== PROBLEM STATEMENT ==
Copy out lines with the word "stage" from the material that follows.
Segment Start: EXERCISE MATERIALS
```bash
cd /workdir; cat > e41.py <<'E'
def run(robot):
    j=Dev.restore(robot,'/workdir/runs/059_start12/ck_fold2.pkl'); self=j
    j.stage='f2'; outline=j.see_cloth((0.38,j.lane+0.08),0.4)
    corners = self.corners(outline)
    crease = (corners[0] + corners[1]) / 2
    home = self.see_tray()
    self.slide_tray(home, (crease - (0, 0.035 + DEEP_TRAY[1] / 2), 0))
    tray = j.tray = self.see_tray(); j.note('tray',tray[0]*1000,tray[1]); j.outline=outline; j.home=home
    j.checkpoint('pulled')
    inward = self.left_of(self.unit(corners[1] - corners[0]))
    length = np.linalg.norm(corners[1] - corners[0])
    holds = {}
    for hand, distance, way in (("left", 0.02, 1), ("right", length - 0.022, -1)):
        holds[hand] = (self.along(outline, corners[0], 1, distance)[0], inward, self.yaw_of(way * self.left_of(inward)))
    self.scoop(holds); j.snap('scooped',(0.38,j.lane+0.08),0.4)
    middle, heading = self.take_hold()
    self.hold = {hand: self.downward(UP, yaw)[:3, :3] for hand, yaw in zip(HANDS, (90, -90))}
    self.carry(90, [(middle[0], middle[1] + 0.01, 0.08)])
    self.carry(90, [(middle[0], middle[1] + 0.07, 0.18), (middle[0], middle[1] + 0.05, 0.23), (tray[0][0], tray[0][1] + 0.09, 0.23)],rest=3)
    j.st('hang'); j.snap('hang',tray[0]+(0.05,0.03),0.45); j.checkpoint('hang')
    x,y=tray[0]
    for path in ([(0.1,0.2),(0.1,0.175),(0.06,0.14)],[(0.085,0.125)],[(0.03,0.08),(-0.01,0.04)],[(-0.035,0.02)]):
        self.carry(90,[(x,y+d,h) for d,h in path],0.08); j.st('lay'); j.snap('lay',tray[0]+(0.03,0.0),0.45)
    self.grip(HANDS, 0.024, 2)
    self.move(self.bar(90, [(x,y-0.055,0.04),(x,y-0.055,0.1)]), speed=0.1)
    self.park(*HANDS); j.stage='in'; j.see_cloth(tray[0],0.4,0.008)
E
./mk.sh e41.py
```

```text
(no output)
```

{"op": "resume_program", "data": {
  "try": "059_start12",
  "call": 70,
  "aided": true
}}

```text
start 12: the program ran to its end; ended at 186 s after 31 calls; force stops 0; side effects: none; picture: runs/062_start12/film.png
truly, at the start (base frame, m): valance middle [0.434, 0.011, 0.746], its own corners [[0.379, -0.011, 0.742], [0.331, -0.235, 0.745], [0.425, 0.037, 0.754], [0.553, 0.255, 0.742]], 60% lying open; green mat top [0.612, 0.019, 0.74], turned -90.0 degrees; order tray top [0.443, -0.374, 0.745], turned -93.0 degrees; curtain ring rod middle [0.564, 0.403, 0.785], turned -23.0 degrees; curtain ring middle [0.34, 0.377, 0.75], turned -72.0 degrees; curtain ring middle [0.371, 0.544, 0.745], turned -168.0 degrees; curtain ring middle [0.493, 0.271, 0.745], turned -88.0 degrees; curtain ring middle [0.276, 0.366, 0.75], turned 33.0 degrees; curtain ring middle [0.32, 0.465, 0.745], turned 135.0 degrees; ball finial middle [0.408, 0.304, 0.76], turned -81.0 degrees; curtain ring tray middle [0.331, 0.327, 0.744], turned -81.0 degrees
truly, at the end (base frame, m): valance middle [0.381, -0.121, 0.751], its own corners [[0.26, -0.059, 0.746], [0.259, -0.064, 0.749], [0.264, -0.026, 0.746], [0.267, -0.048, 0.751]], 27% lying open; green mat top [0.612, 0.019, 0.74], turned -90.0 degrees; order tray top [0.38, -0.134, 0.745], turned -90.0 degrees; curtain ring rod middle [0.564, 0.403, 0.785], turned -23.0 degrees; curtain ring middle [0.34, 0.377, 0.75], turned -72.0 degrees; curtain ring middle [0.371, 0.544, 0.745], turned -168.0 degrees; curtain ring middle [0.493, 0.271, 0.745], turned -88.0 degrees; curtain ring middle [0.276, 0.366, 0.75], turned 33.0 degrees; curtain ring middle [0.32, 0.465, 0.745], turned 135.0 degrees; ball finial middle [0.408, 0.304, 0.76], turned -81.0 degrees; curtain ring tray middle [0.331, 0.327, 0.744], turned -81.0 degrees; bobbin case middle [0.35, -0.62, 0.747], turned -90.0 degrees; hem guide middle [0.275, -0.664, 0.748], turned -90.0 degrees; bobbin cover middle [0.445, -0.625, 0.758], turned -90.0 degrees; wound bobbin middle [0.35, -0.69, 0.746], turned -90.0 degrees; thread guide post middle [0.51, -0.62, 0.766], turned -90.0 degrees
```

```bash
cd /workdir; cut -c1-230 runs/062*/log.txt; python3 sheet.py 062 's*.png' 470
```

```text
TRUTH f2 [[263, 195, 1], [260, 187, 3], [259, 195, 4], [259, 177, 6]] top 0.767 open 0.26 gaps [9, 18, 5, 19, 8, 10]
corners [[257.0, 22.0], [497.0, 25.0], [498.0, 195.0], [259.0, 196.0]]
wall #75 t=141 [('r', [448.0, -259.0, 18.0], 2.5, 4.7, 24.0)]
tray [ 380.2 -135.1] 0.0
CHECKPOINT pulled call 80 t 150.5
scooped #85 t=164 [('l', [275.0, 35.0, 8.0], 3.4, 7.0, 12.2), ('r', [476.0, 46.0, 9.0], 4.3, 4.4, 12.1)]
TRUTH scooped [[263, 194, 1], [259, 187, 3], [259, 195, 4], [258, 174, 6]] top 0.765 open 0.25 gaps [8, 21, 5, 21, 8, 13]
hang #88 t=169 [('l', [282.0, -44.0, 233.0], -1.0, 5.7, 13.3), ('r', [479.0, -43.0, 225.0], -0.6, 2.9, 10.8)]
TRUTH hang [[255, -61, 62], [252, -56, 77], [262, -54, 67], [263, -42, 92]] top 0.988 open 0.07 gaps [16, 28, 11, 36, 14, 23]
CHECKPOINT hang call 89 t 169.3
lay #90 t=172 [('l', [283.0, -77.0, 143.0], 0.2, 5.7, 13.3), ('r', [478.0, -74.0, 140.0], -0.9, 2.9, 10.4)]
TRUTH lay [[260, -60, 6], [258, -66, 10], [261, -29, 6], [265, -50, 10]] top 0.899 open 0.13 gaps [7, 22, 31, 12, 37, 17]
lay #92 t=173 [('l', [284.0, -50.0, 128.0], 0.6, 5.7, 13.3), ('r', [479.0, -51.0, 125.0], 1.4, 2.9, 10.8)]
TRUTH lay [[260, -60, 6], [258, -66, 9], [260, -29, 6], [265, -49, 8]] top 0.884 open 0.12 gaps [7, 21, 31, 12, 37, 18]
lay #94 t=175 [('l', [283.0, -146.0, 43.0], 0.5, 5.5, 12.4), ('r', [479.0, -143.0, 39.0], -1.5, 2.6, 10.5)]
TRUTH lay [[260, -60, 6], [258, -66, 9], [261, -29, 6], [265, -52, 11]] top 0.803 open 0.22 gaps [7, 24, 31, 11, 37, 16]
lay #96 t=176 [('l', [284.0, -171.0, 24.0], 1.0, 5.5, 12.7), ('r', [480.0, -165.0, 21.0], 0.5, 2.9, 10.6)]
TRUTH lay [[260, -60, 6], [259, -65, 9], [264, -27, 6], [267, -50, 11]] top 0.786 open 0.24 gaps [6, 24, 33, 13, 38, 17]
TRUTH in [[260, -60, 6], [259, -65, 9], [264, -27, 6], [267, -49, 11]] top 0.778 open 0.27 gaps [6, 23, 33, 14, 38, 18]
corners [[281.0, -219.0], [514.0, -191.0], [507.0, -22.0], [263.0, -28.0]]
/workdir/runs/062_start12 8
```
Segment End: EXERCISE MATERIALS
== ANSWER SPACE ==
    j.stage='f2'; outline=j.see_cloth((0.38,j.lane+0.08),0.4)
    self.park(*HANDS); j.stage='in'; j.see_cloth(tray[0],0.4,0.008)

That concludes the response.